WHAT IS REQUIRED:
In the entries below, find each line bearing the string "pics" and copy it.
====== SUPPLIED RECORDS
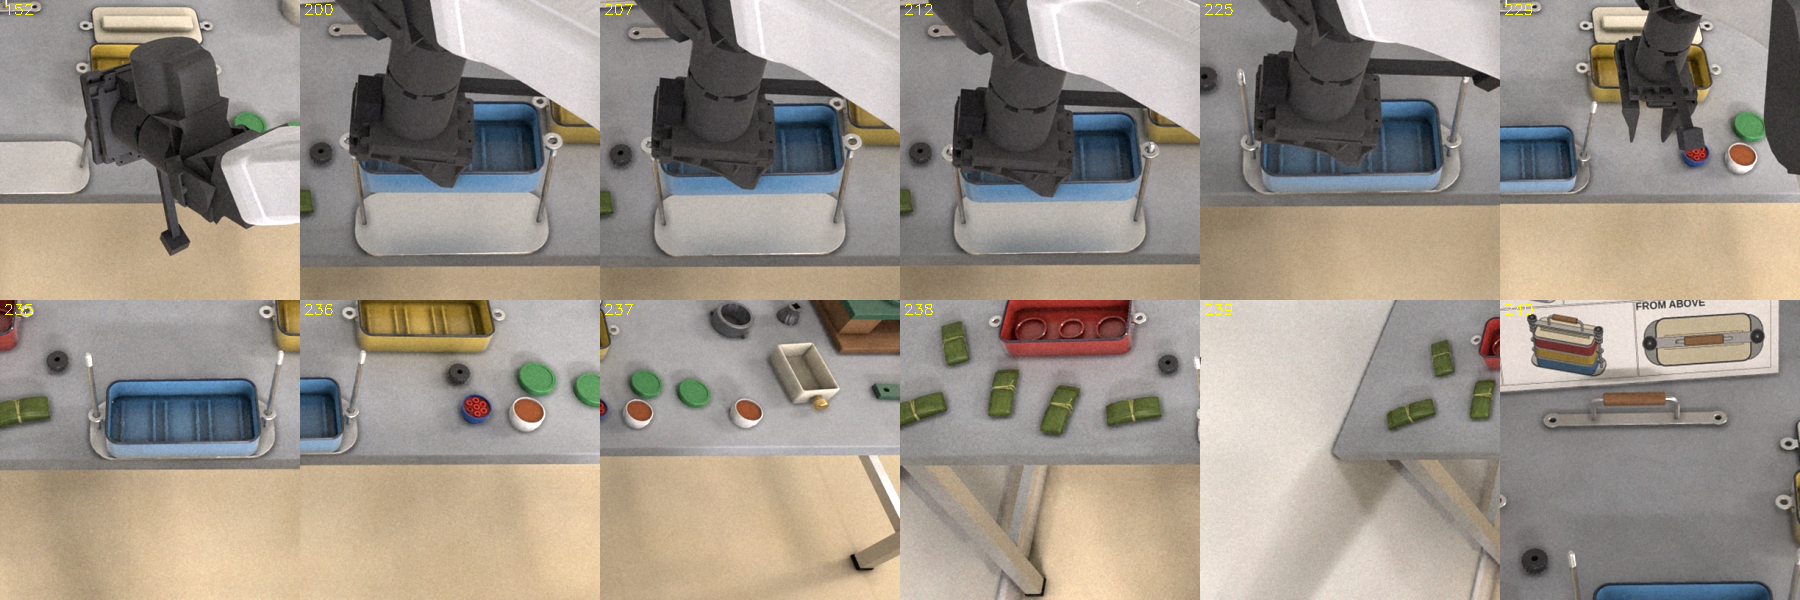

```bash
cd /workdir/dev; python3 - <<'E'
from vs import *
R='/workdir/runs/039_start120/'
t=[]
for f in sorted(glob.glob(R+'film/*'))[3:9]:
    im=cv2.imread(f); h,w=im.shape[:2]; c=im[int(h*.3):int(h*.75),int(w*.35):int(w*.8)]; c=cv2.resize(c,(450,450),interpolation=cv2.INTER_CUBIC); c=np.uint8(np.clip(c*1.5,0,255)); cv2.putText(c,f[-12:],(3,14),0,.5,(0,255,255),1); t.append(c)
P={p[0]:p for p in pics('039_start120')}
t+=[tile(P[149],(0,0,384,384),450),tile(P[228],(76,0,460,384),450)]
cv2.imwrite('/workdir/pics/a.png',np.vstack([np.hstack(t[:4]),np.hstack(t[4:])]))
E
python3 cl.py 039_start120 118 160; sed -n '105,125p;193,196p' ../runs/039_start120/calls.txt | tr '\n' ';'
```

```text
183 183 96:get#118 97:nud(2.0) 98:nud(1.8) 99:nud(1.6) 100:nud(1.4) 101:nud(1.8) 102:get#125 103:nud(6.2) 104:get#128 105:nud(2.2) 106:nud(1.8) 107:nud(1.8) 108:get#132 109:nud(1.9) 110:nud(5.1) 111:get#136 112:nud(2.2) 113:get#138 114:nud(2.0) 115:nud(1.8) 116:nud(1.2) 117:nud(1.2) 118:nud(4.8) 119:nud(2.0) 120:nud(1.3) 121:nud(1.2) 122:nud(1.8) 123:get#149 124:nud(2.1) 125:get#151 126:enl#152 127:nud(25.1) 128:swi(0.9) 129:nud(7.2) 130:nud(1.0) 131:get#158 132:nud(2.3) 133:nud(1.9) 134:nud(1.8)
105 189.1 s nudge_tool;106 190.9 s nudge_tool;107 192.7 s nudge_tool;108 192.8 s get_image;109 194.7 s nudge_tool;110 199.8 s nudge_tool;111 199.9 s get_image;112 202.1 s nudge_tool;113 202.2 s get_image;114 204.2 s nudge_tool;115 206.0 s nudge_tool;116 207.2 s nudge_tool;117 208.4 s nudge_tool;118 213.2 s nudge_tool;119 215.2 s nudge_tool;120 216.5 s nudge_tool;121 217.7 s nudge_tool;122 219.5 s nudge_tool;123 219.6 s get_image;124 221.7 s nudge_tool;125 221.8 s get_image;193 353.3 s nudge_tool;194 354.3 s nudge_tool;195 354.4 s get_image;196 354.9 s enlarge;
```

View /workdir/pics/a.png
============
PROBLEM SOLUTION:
P={p[0]:p for p in pics('039_start120')}
cv2.imwrite('/workdir/pics/a.png',np.vstack([np.hstack(t[:4]),np.hstack(t[4:])]))
View /workdir/pics/a.png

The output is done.